Varroc Engineering Ltd , announced its results for the second quarter ended September 30, 2018 (Q2 FY19)


By Vivek K. Mobile: 09920183006

Varroc Engineering Ltd. (Varroc), a global tier-I auto component group, today announced its results for the second quarter and half year ended September 30, 2018 (Q2 & H1 FY19).

Summary Consolidated Financials

      (Rs million)

Consolidated Financial Performance

  • Reported revenue from operations for the quarter was Rs 30,011 million, an increase of 24.1% over Q2 FY18. Revenue growth, on a like-for-like basis, excluding the impact of Ind AS 115, the Interior Plastics Business in North America (phased out during FY18) and Excise Duty, was at 26.5% YoY.

The India Business revenue increased by 27.4%, the Global Lighting Business (VLS) by 24.1% and Others by 47.4% over Q2 FY18, on a like-for-like basis.

  • The reported EBITDA for Q2FY19 was Rs 3,202 million, an increase of 43.0% YoY. EBITDA on a like-for-like basis was up by 21.7% YoY and the EBITDA margin on like-for-like basis for the quarter was at 8.6% as against 8.9% in the same quarter last year.

The EBITDA for India Business, at Rs 1,393 million, increased by 40 bps YoY to 12.1%.

The reported EBITDA of VLS was at Rs 1,640 million.
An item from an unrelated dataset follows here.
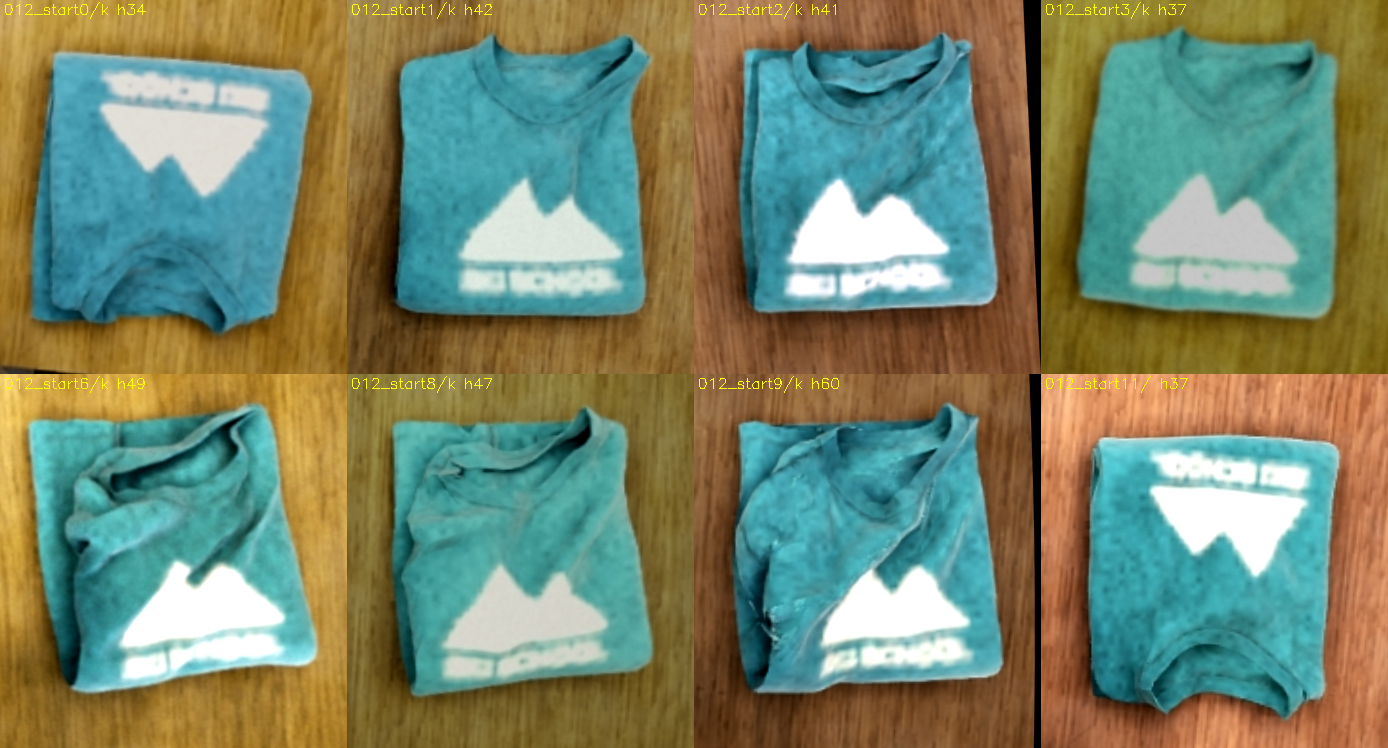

On a like-for-like basis, the VLS EBITDA margin contracted to 5.8% from 7.1% in Q2 FY18, mainly due to the additional costs of rapid volume ramp-up.


  • The PAT for the quarter was at Rs 1,009 million as compared to Rs 926 million for Q2 FY18.

The profitability for the quarter was impacted by:

  • reduction in our share of China JV profit to Rs 73 million due to drop in revenue, caused by lower volumes of our key customers as well as decline in the overall market

  • higher effective tax rate in Q2 FY19 due to higher share of profits from India business and the additional tax credits availed in Czech Republic in Q2 FY18

  • on a net basis, Ind AS 115 adoption has a positive impact of Rs 109 million on the PAT for the quarter.

China JV

  • Our share of Revenue from China JV declined by 34.4% YoY to Rs 1,122 million and EBITDA on a like-for-like basis declined by 49.3% to Rs 113 million.

Other Updates

  • In our VLS Business, the Bulgaria plant (part of Turkey acquisition) is expected to start production in this month. For our under-construction Morocco plant, first SOP date is now advanced from April 2019 to February 2019.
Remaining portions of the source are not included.